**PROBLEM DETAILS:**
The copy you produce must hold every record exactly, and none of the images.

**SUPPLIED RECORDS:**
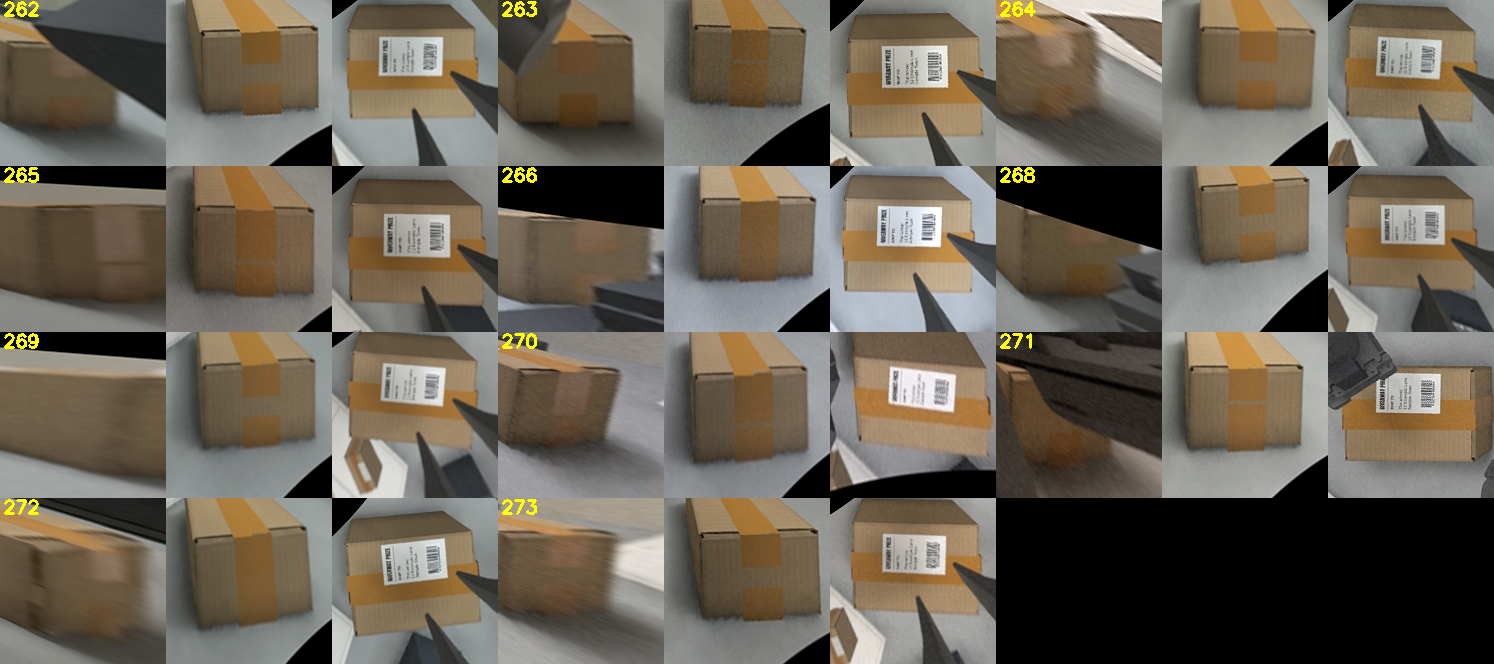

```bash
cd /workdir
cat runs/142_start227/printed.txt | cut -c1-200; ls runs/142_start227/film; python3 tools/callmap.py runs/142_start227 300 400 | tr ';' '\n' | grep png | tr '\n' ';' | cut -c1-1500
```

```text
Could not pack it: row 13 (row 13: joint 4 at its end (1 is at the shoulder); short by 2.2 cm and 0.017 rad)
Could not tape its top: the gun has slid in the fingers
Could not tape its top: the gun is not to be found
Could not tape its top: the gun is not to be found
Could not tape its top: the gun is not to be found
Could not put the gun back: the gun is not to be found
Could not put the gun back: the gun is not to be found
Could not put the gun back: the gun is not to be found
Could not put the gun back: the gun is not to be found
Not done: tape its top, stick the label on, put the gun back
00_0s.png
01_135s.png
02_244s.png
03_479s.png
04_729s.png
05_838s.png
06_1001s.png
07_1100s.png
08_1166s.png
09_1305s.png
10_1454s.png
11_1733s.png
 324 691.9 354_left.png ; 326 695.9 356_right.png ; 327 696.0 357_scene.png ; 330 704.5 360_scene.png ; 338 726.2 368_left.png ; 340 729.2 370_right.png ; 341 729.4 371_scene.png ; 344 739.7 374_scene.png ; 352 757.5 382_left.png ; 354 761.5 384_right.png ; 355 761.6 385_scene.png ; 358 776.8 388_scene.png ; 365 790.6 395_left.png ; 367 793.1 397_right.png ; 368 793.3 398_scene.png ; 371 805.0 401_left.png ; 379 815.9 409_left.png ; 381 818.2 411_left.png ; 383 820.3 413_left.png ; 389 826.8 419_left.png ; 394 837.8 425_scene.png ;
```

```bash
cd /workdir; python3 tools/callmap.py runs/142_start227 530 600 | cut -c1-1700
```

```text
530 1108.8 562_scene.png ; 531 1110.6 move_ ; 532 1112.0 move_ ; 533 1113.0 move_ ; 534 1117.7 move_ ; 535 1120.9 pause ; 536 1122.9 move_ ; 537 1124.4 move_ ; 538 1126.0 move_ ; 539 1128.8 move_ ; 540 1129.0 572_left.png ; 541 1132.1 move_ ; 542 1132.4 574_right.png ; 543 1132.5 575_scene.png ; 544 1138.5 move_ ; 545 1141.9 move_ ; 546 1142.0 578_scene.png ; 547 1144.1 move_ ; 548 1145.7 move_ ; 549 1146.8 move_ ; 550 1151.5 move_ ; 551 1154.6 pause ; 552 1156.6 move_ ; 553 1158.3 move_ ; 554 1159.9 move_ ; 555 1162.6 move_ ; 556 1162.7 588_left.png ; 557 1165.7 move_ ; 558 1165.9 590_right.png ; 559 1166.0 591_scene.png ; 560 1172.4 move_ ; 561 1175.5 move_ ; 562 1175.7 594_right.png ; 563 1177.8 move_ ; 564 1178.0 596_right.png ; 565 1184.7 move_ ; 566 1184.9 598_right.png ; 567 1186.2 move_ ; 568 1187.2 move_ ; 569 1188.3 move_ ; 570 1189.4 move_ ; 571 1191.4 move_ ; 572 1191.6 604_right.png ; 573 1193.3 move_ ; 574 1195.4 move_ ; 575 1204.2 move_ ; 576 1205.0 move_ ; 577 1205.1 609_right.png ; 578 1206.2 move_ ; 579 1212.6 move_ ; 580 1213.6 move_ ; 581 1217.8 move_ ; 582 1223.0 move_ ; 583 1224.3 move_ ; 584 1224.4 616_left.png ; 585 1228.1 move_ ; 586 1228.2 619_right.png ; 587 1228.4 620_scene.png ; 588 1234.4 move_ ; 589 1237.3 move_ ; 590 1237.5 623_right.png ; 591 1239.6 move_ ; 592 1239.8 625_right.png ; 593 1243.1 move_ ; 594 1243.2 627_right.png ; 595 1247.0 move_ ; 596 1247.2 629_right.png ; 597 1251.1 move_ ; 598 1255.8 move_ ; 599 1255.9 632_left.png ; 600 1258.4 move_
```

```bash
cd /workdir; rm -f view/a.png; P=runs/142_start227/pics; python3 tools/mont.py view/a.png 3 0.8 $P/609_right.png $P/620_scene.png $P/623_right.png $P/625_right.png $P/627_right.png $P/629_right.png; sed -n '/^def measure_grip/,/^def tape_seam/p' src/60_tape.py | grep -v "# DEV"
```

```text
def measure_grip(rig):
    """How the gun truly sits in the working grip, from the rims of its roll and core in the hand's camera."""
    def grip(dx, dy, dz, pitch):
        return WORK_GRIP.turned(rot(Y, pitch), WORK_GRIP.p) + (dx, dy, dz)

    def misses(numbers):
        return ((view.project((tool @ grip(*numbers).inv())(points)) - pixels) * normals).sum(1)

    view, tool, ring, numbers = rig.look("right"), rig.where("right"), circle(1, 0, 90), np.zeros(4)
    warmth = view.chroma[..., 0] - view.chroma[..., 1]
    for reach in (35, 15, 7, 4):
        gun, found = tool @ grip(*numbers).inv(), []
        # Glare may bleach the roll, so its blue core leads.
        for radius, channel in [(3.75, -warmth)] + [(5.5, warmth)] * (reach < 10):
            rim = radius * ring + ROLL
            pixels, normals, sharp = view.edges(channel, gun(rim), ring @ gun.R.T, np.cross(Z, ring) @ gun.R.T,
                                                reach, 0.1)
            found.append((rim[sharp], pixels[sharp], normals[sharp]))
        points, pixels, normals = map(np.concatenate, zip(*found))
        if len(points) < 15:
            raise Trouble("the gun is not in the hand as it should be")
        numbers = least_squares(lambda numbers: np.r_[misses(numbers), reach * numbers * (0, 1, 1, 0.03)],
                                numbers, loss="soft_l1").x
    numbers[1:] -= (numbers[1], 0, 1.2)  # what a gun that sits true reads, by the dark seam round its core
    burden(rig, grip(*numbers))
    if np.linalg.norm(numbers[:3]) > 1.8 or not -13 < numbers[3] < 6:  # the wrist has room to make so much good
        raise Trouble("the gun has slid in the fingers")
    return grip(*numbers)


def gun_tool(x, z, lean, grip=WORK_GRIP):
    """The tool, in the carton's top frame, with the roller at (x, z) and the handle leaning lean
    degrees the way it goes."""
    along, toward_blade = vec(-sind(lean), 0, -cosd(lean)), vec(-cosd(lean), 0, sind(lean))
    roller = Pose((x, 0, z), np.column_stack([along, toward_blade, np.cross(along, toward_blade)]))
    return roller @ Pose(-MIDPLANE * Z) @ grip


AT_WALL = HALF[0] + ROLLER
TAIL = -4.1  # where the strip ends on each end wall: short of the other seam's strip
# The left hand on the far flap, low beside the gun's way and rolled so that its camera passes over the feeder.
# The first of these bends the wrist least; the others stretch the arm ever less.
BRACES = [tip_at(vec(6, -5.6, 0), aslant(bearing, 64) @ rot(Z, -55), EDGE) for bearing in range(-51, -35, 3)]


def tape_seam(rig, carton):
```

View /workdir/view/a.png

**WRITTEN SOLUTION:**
```bash
cd /workdir
cat runs/142_start227/printed.txt | cut -c1-200; ls runs/142_start227/film; python3 tools/callmap.py runs/142_start227 300 400 | tr ';' '\n' | grep png | tr '\n' ';' | cut -c1-1500
```

```text
Could not pack it: row 13 (row 13: joint 4 at its end (1 is at the shoulder); short by 2.2 cm and 0.017 rad)
Could not tape its top: the gun has slid in the fingers
Could not tape its top: the gun is not to be found
Could not tape its top: the gun is not to be found
Could not tape its top: the gun is not to be found
Could not put the gun back: the gun is not to be found
Could not put the gun back: the gun is not to be found
Could not put the gun back: the gun is not to be found
Could not put the gun back: the gun is not to be found
Not done: tape its top, stick the label on, put the gun back
00_0s.png
01_135s.png
02_244s.png
03_479s.png
04_729s.png
05_838s.png
06_1001s.png
07_1100s.png
08_1166s.png
09_1305s.png
10_1454s.png
11_1733s.png
 324 691.9 354_left.png ; 326 695.9 356_right.png ; 327 696.0 357_scene.png ; 330 704.5 360_scene.png ; 338 726.2 368_left.png ; 340 729.2 370_right.png ; 341 729.4 371_scene.png ; 344 739.7 374_scene.png ; 352 757.5 382_left.png ; 354 761.5 384_right.png ; 355 761.6 385_scene.png ; 358 776.8 388_scene.png ; 365 790.6 395_left.png ; 367 793.1 397_right.png ; 368 793.3 398_scene.png ; 371 805.0 401_left.png ; 379 815.9 409_left.png ; 381 818.2 411_left.png ; 383 820.3 413_left.png ; 389 826.8 419_left.png ; 394 837.8 425_scene.png ;
```

```bash
cd /workdir; python3 tools/callmap.py runs/142_start227 530 600 | cut -c1-1700
```

```text
530 1108.8 562_scene.png ; 531 1110.6 move_ ; 532 1112.0 move_ ; 533 1113.0 move_ ; 534 1117.7 move_ ; 535 1120.9 pause ; 536 1122.9 move_ ; 537 1124.4 move_ ; 538 1126.0 move_ ; 539 1128.8 move_ ; 540 1129.0 572_left.png ; 541 1132.1 move_ ; 542 1132.4 574_right.png ; 543 1132.5 575_scene.png ; 544 1138.5 move_ ; 545 1141.9 move_ ; 546 1142.0 578_scene.png ; 547 1144.1 move_ ; 548 1145.7 move_ ; 549 1146.8 move_ ; 550 1151.5 move_ ; 551 1154.6 pause ; 552 1156.6 move_ ; 553 1158.3 move_ ; 554 1159.9 move_ ; 555 1162.6 move_ ; 556 1162.7 588_left.png ; 557 1165.7 move_ ; 558 1165.9 590_right.png ; 559 1166.0 591_scene.png ; 560 1172.4 move_ ; 561 1175.5 move_ ; 562 1175.7 594_right.png ; 563 1177.8 move_ ; 564 1178.0 596_right.png ; 565 1184.7 move_ ; 566 1184.9 598_right.png ; 567 1186.2 move_ ; 568 1187.2 move_ ; 569 1188.3 move_ ; 570 1189.4 move_ ; 571 1191.4 move_ ; 572 1191.6 604_right.png ; 573 1193.3 move_ ; 574 1195.4 move_ ; 575 1204.2 move_ ; 576 1205.0 move_ ; 577 1205.1 609_right.png ; 578 1206.2 move_ ; 579 1212.6 move_ ; 580 1213.6 move_ ; 581 1217.8 move_ ; 582 1223.0 move_ ; 583 1224.3 move_ ; 584 1224.4 616_left.png ; 585 1228.1 move_ ; 586 1228.2 619_right.png ; 587 1228.4 620_scene.png ; 588 1234.4 move_ ; 589 1237.3 move_ ; 590 1237.5 623_right.png ; 591 1239.6 move_ ; 592 1239.8 625_right.png ; 593 1243.1 move_ ; 594 1243.2 627_right.png ; 595 1247.0 move_ ; 596 1247.2 629_right.png ; 597 1251.1 move_ ; 598 1255.8 move_ ; 599 1255.9 632_left.png ; 600 1258.4 move_
```

```bash
cd /workdir; rm -f view/a.png; P=runs/142_start227/pics; python3 tools/mont.py view/a.png 3 0.8 $P/609_right.png $P/620_scene.png $P/623_right.png $P/625_right.png $P/627_right.png $P/629_right.png; sed -n '/^def measure_grip/,/^def tape_seam/p' src/60_tape.py | grep -v "# DEV"
```

```text
def measure_grip(rig):
    """How the gun truly sits in the working grip, from the rims of its roll and core in the hand's camera."""
    def grip(dx, dy, dz, pitch):
        return WORK_GRIP.turned(rot(Y, pitch), WORK_GRIP.p) + (dx, dy, dz)

    def misses(numbers):
        return ((view.project((tool @ grip(*numbers).inv())(points)) - pixels) * normals).sum(1)

    view, tool, ring, numbers = rig.look("right"), rig.where("right"), circle(1, 0, 90), np.zeros(4)
    warmth = view.chroma[..., 0] - view.chroma[..., 1]
    for reach in (35, 15, 7, 4):
        gun, found = tool @ grip(*numbers).inv(), []
        # Glare may bleach the roll, so its blue core leads.
        for radius, channel in [(3.75, -warmth)] + [(5.5, warmth)] * (reach < 10):
            rim = radius * ring + ROLL
            pixels, normals, sharp = view.edges(channel, gun(rim), ring @ gun.R.T, np.cross(Z, ring) @ gun.R.T,
                                                reach, 0.1)
            found.append((rim[sharp], pixels[sharp], normals[sharp]))
        points, pixels, normals = map(np.concatenate, zip(*found))
        if len(points) < 15:
            raise Trouble("the gun is not in the hand as it should be")
        numbers = least_squares(lambda numbers: np.r_[misses(numbers), reach * numbers * (0, 1, 1, 0.03)],
                                numbers, loss="soft_l1").x
    numbers[1:] -= (numbers[1], 0, 1.2)  # what a gun that sits true reads, by the dark seam round its core
    burden(rig, grip(*numbers))
    if np.linalg.norm(numbers[:3]) > 1.8 or not -13 < numbers[3] < 6:  # the wrist has room to make so much good
        raise Trouble("the gun has slid in the fingers")
    return grip(*numbers)


def gun_tool(x, z, lean, grip=WORK_GRIP):
    """The tool, in the carton's top frame, with the roller at (x, z) and the handle leaning lean
    degrees the way it goes."""
    along, toward_blade = vec(-sind(lean), 0, -cosd(lean)), vec(-cosd(lean), 0, sind(lean))
    roller = Pose((x, 0, z), np.column_stack([along, toward_blade, np.cross(along, toward_blade)]))
    return roller @ Pose(-MIDPLANE * Z) @ grip


AT_WALL = HALF[0] + ROLLER
TAIL = -4.1  # where the strip ends on each end wall: short of the other seam's strip
# The left hand on the far flap, low beside the gun's way and rolled so that its camera passes over the feeder.
# The first of these bends the wrist least; the others stretch the arm ever less.
BRACES = [tip_at(vec(6, -5.6, 0), aslant(bearing, 64) @ rot(Z, -55), EDGE) for bearing in range(-51, -35, 3)]


def tape_seam(rig, carton):
```

View /workdir/view/a.png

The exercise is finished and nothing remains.